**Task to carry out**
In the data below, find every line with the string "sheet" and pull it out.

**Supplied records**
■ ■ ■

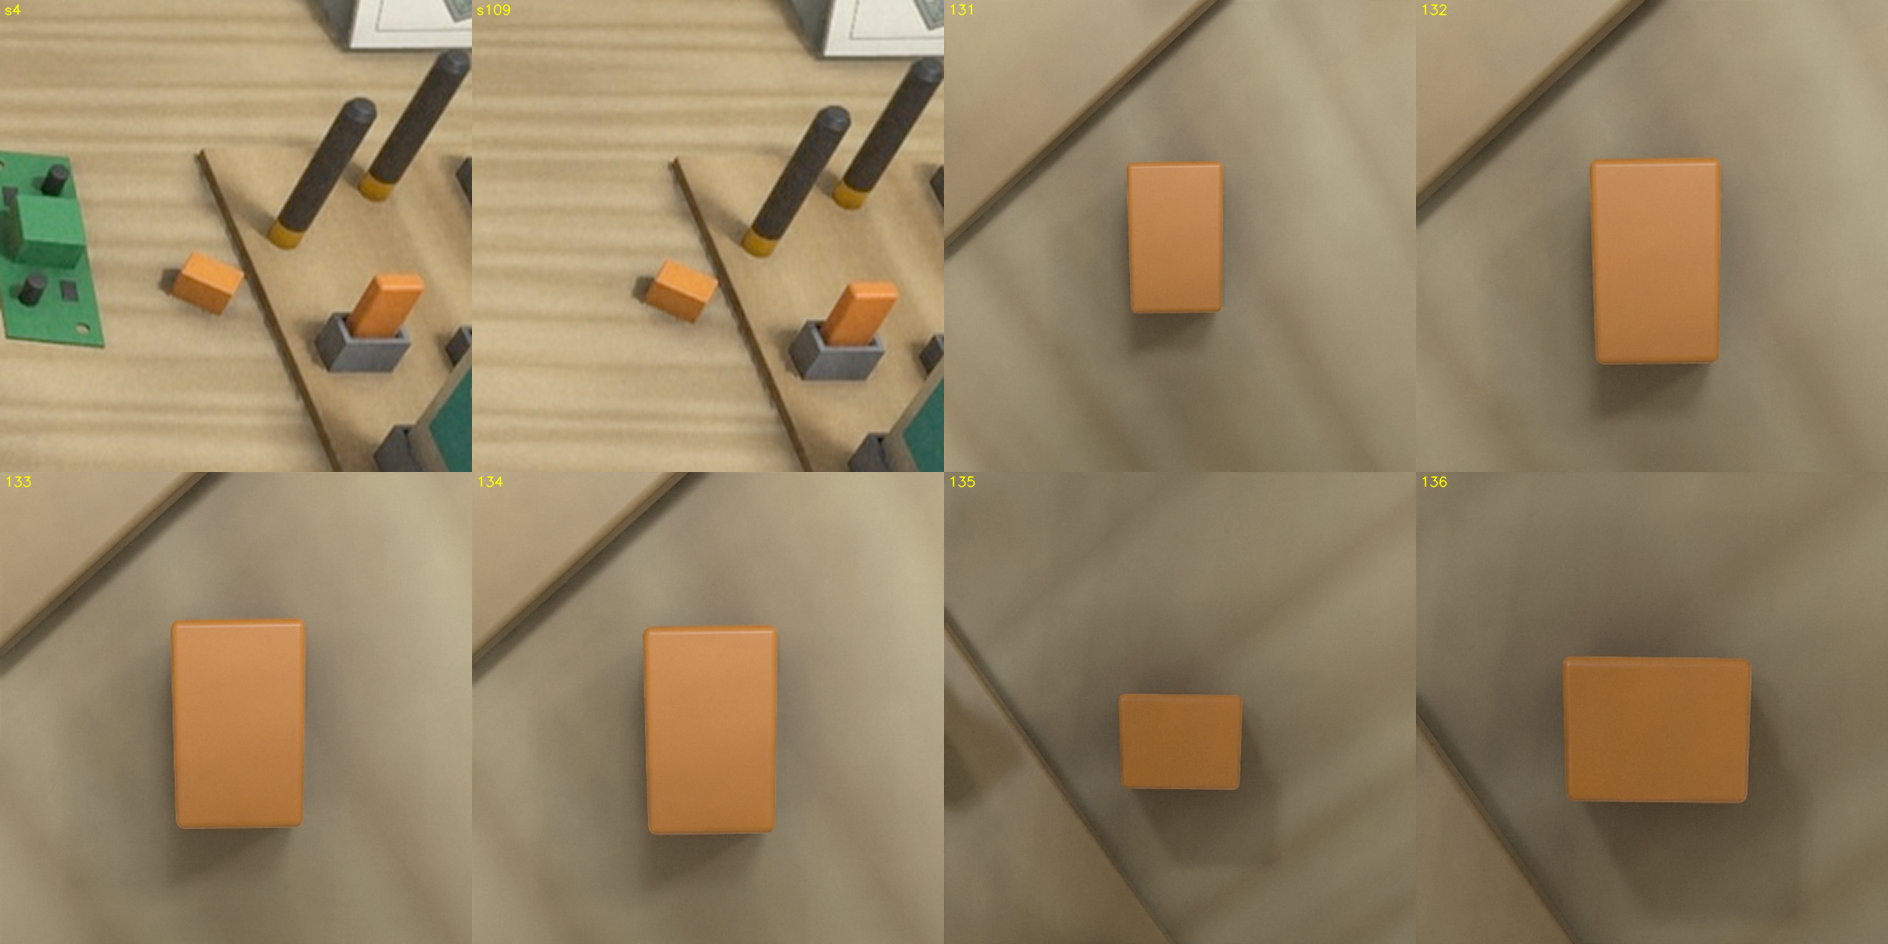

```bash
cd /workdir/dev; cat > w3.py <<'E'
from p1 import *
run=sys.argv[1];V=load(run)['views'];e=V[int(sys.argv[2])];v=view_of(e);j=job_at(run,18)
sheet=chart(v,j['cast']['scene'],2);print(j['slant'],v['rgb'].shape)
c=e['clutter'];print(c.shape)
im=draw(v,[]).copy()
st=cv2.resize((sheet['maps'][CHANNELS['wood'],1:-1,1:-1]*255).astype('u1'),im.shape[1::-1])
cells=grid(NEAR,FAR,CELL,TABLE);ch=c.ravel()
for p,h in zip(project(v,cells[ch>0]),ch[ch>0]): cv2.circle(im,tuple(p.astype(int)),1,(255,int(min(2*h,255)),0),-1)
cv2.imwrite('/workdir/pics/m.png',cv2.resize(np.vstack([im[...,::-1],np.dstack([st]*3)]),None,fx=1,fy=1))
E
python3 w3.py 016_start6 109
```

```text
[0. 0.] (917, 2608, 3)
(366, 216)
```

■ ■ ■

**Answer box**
sheet=chart(v,j['cast']['scene'],2);print(j['slant'],v['rgb'].shape)
st=cv2.resize((sheet['maps'][CHANNELS['wood'],1:-1,1:-1]*255).astype('u1'),im.shape[1::-1])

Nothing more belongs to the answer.